You can use color temperature to set mood in a way that speaks to the audience, even without dialogue. Modern LEDs let you dial in any temperature. Older tungsten lights are warm by default. Fluorescent sits in the middle around 4,000 Kelvin and tends to cast a green tint, which is its own problem. If you're mixing light sources, you have to account for the mixture, either with gels or by adjusting your white balance.
Modifiers Aren't Magic
Beyond diffusion and bounce, there are tools that shape and focus light.
Flags are solid modifiers that cut light completely. Nets cut one or two stops of light depending on density. Gobos are patterned metal or glass discs that you place inside a fixture to project specific shapes onto your scene, like venetian blinds, windows, or whatever pattern you need.

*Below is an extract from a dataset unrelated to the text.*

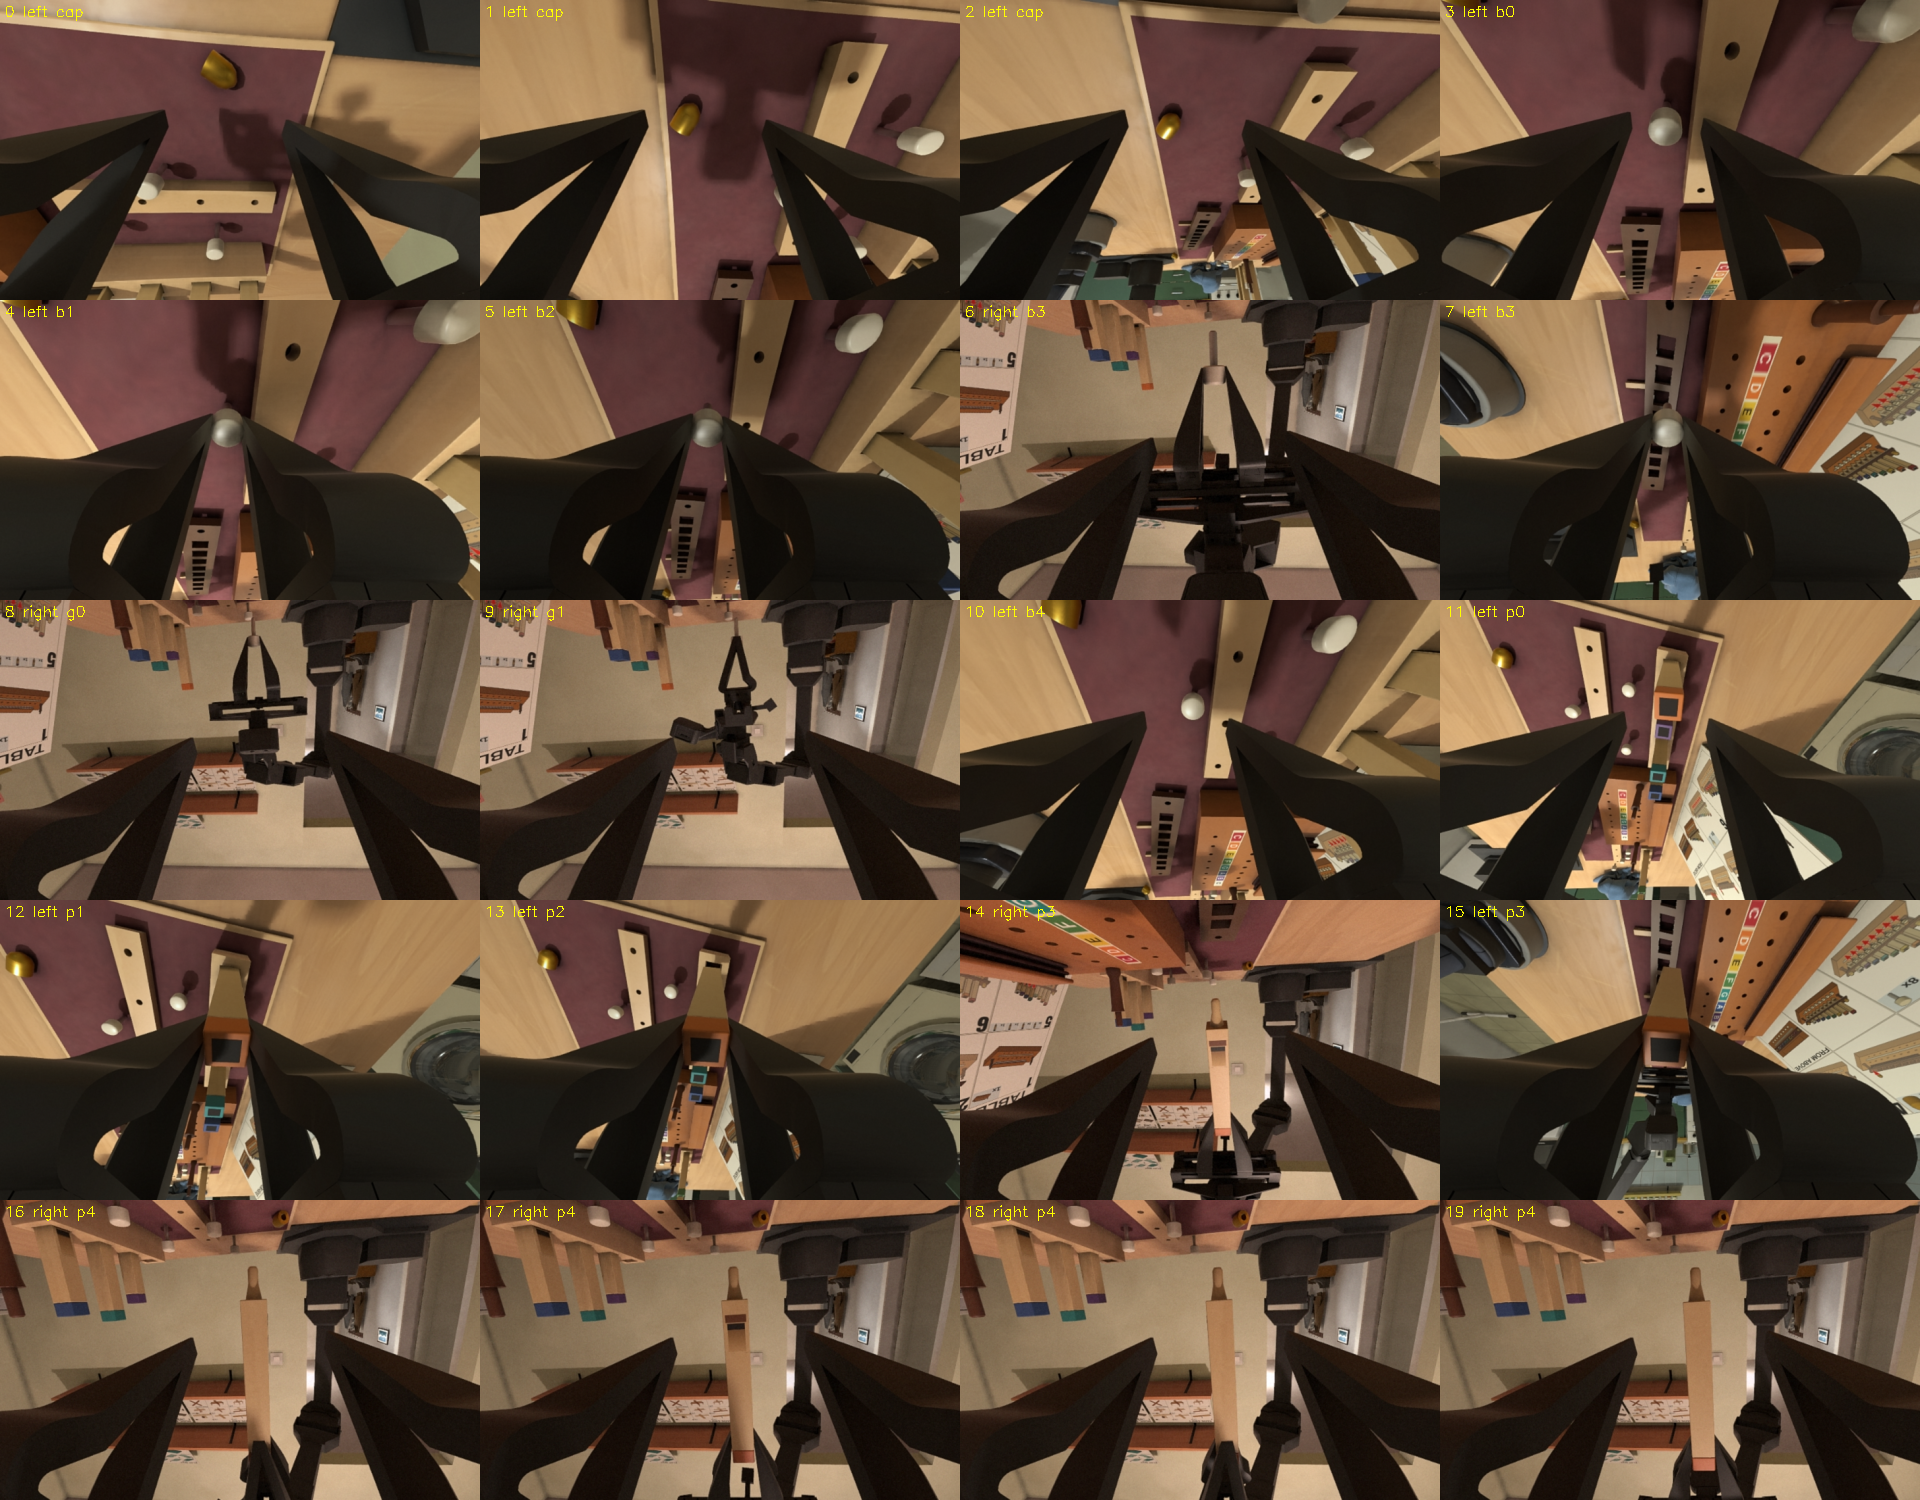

Spotlights have shutters and barndoors that let you cut light into specific shapes. Hard light pairs incredibly well with these tools because it's sharp enough to cut the shape cleanly.
These are pieces of a puzzle. The shape and intensity depend on what you need for the shot.
Lighting Is a Puzzle
Once you understand distance, apparent size, diffusion, and control, you stop thinking of lighting as mystical. You're thinking about variables. What mood do I need? How far away does the light have to be? Do I need it soft or hard? Do I need to control shadows? What color serves the story?
These are design questions, not magic questions. You solve them like any other creative problem: understand the tools, understand what each does, use them to build the image you want.
The fundamentals matter more than the gear. You could use expensive cinema lights or work with what you have. The principles don't change. Light is light. Distance is distance.
Once you grasp that, the rest is just playing until you figure out what you want.